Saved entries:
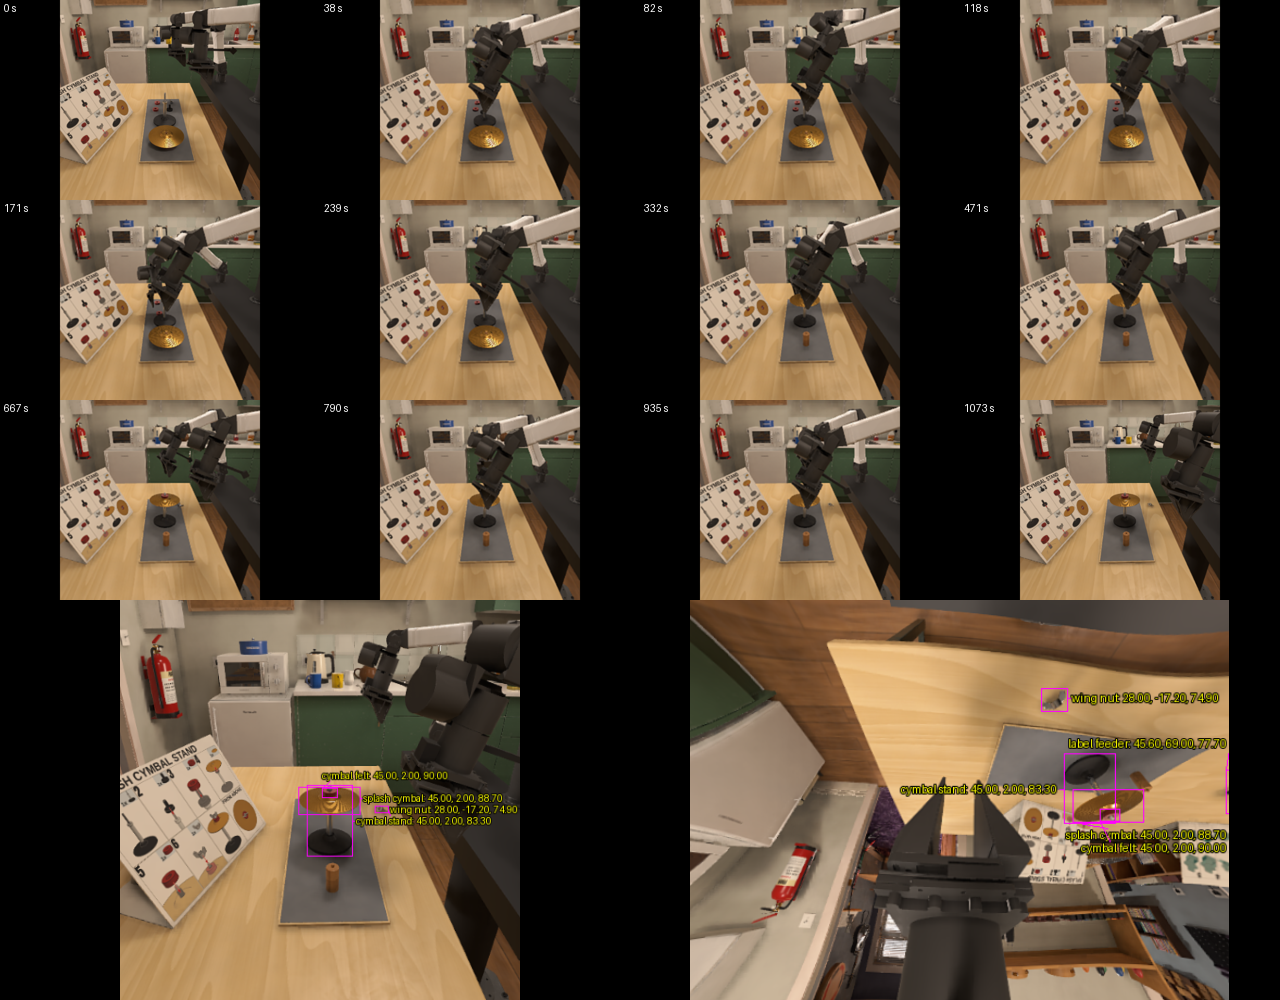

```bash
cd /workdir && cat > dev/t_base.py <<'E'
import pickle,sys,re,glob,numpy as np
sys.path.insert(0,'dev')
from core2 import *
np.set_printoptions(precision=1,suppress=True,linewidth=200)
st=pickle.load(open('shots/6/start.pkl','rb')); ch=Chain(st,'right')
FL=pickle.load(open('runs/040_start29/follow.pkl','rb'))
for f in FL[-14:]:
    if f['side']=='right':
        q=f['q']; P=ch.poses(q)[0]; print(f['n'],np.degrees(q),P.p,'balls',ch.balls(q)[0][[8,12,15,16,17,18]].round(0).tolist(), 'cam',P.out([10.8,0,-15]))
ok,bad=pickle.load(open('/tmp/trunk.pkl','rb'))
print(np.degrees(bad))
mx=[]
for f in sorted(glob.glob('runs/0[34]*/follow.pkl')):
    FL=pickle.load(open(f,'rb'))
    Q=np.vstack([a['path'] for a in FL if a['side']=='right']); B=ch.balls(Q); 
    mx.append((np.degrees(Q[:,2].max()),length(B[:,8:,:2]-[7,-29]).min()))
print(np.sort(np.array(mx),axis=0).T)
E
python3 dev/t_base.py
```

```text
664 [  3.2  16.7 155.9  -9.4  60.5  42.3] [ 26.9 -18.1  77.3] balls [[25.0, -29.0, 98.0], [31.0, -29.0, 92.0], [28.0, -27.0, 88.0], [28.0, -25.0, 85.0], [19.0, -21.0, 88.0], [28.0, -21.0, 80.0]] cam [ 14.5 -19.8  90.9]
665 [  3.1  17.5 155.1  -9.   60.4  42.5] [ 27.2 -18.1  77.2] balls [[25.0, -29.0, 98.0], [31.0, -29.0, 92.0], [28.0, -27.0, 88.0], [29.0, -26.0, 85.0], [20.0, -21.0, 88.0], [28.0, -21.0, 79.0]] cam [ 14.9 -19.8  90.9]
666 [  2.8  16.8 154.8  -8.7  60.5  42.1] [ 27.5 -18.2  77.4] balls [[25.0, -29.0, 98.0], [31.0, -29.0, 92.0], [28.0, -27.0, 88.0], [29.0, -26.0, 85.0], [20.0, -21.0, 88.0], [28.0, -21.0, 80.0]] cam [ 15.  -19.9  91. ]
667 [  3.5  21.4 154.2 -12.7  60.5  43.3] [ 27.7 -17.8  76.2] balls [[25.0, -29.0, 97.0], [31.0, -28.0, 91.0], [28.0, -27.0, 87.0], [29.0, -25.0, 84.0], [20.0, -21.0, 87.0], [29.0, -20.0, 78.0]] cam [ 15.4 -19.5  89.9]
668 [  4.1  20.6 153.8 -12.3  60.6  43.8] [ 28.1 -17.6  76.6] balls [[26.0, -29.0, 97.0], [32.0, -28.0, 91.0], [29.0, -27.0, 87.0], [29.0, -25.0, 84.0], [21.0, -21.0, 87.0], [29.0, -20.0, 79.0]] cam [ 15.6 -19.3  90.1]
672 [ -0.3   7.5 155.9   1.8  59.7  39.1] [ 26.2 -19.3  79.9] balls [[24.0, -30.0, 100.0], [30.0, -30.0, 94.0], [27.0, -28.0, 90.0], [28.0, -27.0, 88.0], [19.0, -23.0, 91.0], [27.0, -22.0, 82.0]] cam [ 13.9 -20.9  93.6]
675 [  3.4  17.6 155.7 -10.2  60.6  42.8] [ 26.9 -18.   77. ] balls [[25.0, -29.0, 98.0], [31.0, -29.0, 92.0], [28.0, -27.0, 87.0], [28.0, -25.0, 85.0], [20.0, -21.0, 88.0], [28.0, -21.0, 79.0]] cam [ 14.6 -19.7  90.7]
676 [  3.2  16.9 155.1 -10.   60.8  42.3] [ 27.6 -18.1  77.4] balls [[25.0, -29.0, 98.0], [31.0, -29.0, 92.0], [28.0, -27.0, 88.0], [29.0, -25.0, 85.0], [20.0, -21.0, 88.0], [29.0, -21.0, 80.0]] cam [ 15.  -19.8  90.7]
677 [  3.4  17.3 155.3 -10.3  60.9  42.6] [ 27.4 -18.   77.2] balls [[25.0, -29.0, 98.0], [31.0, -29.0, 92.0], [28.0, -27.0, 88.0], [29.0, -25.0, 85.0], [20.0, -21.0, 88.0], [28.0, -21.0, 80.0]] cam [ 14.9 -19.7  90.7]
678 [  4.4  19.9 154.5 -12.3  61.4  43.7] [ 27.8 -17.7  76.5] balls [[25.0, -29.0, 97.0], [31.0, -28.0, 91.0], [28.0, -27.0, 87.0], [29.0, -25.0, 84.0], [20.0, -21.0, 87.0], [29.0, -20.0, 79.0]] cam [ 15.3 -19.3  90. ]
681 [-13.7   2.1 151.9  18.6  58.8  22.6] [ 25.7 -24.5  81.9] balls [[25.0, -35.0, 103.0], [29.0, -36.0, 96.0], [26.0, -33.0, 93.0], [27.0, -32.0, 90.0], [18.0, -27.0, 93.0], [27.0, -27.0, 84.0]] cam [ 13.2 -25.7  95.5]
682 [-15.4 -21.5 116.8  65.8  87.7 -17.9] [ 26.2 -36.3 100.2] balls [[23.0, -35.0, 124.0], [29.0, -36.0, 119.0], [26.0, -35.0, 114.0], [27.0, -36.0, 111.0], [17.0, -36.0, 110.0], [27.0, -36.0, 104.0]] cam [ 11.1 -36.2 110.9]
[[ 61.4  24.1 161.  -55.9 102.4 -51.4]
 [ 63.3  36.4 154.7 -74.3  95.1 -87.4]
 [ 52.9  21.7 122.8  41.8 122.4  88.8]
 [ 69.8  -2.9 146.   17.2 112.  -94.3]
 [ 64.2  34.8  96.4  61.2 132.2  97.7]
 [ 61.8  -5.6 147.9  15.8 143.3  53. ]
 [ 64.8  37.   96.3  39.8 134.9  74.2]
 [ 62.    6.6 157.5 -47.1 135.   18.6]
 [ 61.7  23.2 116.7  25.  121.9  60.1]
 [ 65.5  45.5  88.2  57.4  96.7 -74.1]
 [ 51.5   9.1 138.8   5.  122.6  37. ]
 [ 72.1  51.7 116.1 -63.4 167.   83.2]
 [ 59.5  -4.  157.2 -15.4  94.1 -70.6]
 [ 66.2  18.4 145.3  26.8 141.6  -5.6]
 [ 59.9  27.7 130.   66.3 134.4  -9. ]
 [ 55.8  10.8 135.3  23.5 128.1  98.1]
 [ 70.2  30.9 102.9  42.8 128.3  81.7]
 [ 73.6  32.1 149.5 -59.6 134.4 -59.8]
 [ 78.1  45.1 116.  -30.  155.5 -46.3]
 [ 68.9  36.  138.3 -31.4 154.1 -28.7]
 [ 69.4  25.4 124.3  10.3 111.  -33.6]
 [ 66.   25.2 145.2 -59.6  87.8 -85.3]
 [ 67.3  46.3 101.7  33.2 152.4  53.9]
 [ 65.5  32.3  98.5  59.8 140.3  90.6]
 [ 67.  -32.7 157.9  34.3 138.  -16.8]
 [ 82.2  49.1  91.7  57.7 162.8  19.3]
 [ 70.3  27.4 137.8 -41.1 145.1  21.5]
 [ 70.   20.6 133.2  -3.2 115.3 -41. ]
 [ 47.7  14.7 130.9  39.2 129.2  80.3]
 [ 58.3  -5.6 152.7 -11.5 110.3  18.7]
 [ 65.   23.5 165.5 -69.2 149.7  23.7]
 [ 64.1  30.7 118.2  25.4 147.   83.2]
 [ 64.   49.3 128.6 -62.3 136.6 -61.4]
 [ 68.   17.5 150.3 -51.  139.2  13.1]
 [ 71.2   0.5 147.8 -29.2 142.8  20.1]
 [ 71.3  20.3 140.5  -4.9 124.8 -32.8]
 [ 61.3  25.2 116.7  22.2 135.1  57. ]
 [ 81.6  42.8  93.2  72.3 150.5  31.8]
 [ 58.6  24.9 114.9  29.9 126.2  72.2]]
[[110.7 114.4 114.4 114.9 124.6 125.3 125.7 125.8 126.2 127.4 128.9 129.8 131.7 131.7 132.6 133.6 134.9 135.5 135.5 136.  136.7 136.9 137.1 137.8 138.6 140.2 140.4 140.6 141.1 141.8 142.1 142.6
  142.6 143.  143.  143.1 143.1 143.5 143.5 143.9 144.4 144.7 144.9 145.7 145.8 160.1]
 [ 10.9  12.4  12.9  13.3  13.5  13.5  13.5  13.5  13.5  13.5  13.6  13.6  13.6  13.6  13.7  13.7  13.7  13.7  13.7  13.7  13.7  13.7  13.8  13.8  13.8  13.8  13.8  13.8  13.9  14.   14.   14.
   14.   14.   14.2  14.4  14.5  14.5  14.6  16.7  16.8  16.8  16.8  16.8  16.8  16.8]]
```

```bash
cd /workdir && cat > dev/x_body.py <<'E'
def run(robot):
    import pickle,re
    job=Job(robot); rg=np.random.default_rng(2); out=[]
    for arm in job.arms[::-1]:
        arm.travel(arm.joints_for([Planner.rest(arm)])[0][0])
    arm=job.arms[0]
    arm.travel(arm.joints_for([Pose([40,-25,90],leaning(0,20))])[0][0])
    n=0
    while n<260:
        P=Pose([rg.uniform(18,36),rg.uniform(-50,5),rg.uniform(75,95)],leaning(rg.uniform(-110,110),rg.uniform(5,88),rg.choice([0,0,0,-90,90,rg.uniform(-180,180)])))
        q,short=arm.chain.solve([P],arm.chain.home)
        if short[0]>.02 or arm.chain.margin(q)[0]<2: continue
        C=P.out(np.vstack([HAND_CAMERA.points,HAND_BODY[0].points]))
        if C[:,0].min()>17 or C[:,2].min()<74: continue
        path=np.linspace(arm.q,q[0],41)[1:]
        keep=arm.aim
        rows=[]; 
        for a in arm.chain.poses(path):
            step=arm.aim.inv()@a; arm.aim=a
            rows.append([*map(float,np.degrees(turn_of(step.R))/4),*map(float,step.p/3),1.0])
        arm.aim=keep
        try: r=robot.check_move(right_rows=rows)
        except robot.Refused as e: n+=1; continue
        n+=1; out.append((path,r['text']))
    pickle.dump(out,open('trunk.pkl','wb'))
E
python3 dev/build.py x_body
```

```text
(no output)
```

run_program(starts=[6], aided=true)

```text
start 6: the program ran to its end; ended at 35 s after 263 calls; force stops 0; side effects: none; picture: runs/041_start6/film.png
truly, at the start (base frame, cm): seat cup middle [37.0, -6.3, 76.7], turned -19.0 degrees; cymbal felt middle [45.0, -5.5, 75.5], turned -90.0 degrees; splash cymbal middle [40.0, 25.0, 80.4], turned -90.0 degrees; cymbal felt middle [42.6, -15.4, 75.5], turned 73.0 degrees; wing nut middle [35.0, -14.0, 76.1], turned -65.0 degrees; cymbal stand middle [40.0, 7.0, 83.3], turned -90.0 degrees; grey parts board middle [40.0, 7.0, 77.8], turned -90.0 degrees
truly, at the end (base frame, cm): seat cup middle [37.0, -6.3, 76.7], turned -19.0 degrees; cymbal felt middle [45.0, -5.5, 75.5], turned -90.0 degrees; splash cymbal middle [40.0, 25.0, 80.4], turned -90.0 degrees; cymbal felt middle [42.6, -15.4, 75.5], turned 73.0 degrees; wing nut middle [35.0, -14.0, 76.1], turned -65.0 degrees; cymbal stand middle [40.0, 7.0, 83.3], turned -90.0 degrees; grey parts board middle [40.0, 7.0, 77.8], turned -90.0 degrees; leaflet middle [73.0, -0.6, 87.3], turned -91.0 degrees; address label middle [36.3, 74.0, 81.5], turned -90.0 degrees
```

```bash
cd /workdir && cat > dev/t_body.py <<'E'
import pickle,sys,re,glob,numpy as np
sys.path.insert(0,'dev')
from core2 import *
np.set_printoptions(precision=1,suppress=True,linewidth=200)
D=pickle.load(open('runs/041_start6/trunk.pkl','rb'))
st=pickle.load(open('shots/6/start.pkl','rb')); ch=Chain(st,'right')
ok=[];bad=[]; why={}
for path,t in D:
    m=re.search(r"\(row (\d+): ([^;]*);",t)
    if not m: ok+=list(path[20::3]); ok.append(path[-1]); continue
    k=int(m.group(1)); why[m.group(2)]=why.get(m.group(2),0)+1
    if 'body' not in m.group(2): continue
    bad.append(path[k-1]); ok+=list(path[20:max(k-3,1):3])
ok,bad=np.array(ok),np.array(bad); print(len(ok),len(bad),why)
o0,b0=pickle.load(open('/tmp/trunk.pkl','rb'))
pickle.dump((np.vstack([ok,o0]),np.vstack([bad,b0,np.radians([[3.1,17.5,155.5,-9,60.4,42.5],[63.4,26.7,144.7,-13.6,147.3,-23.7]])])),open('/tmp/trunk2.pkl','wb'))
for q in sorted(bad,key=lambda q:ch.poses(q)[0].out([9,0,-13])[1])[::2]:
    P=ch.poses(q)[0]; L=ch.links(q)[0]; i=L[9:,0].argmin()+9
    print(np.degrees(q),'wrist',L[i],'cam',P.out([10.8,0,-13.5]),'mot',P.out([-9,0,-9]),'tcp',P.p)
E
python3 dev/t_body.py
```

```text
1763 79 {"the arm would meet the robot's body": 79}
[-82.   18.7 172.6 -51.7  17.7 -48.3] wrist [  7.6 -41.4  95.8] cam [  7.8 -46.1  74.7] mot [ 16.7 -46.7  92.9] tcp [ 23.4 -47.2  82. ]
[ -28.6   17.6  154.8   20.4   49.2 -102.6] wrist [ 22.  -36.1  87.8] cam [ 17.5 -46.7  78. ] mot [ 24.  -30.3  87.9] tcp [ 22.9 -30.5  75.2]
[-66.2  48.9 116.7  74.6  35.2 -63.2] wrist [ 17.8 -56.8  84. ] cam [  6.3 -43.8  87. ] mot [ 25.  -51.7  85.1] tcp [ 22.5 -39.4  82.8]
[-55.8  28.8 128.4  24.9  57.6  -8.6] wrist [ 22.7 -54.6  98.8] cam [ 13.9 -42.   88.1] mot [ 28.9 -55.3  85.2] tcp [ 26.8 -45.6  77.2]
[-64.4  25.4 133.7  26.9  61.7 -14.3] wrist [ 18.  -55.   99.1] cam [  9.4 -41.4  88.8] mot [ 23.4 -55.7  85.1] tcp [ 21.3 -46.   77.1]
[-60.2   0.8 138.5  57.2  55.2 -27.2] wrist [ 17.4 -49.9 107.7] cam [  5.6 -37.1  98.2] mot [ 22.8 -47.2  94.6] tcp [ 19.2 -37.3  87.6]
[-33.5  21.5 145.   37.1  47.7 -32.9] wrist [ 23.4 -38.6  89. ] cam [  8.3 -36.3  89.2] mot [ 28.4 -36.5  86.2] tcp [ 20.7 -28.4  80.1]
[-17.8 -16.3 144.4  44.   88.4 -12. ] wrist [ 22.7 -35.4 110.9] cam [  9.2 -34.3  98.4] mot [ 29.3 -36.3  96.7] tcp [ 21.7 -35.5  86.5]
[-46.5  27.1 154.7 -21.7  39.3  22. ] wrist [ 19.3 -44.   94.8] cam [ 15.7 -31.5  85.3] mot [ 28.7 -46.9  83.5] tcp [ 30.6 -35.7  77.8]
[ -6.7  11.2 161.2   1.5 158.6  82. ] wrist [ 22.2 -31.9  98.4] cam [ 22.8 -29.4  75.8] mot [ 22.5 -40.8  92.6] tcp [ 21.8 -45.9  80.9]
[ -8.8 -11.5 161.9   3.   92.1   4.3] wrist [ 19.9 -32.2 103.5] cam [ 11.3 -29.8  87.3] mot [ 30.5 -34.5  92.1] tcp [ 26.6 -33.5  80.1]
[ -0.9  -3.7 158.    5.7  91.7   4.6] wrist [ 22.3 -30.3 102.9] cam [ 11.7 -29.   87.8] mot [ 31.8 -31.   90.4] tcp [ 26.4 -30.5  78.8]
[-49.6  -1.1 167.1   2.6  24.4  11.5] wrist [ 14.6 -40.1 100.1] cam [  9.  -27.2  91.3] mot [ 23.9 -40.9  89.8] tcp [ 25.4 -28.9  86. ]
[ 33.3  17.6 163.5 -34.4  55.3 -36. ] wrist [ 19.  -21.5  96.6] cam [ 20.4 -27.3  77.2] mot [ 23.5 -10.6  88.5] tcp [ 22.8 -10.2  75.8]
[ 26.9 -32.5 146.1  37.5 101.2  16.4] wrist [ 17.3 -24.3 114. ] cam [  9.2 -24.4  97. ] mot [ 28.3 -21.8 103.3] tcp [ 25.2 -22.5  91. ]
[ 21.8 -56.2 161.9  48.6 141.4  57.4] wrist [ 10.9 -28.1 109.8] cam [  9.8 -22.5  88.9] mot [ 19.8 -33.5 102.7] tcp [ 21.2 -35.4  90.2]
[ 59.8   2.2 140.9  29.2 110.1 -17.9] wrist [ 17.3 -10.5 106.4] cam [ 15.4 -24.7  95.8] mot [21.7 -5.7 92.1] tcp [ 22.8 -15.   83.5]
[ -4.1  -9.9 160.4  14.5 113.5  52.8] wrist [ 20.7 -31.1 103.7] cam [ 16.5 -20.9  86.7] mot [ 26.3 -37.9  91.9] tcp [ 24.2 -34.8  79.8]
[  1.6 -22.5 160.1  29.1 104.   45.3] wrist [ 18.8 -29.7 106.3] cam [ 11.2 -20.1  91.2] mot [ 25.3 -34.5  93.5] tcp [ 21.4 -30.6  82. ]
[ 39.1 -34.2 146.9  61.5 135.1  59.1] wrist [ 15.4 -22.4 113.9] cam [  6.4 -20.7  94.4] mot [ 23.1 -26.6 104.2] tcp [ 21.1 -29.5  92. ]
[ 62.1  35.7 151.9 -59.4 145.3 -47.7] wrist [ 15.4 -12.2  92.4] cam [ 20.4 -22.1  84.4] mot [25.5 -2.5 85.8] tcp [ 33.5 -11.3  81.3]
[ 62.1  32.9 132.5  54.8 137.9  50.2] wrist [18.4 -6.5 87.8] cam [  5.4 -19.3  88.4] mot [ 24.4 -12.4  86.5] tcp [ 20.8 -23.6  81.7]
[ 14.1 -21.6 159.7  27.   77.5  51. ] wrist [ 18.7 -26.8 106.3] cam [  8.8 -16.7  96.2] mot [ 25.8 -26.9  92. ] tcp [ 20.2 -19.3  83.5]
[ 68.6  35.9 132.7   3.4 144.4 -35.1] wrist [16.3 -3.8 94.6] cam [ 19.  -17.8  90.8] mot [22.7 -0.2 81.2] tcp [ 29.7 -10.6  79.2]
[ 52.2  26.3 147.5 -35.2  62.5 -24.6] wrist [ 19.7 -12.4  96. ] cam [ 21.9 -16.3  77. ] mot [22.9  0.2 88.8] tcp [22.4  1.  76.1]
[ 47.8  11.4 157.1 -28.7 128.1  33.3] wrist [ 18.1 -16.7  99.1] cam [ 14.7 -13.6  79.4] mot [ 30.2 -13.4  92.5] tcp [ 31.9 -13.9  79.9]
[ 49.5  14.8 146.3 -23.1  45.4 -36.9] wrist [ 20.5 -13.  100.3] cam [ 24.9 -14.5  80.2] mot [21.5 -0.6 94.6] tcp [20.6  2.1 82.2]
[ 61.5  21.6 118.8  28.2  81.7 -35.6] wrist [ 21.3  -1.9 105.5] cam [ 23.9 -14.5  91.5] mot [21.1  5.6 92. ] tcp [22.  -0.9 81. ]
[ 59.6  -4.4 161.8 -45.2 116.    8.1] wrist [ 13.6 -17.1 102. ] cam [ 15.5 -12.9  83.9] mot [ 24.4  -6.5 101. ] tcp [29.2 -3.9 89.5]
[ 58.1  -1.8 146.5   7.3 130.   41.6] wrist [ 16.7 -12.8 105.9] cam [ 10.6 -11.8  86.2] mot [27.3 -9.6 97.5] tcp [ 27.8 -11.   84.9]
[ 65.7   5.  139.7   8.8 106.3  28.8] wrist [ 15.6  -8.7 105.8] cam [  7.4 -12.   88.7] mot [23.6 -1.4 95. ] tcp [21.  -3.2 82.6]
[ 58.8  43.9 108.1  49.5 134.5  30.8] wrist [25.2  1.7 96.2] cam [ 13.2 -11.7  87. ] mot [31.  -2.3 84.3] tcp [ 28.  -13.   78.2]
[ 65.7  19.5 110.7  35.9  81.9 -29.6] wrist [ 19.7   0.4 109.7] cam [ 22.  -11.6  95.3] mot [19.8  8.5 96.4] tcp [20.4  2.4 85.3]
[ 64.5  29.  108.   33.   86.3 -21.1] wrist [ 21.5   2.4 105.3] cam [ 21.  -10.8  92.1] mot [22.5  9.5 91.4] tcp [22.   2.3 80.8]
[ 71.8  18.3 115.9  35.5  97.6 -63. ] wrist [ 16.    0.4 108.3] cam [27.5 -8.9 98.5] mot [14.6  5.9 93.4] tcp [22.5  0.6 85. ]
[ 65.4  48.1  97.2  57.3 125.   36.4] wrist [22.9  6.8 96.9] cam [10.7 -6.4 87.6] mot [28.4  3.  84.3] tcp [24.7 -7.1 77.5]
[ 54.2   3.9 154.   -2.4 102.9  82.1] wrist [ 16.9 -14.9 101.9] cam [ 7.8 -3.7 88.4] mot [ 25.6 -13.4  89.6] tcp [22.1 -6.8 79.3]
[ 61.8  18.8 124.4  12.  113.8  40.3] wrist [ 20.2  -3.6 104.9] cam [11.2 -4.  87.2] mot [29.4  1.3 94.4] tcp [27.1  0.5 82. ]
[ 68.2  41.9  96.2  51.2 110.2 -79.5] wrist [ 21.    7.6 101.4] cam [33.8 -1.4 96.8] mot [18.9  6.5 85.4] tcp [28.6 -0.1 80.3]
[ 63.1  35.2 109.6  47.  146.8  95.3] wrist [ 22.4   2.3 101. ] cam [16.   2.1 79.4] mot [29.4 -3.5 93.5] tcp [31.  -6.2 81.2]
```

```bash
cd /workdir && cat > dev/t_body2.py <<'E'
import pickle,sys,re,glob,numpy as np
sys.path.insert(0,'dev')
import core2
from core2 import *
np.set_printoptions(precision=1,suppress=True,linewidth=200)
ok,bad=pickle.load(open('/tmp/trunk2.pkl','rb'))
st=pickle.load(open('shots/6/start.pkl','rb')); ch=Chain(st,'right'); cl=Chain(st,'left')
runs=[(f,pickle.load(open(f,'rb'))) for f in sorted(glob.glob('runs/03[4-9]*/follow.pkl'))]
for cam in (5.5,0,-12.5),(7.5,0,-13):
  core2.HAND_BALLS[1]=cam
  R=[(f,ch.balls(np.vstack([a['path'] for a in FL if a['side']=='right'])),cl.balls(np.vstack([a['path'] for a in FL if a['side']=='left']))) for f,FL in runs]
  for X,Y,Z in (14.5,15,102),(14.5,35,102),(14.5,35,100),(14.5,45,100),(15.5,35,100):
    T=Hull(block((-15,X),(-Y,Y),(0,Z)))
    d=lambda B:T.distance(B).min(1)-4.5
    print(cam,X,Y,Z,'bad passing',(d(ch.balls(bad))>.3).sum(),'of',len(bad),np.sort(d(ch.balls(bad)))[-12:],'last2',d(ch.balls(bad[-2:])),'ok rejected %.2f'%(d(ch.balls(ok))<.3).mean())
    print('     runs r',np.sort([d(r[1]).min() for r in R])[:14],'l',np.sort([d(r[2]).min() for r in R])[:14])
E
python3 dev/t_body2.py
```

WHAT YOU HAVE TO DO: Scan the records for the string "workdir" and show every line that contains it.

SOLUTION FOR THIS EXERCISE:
cd /workdir && cat > dev/t_base.py <<'E'
cd /workdir && cat > dev/x_body.py <<'E'
cd /workdir && cat > dev/t_body.py <<'E'
cd /workdir && cat > dev/t_body2.py <<'E'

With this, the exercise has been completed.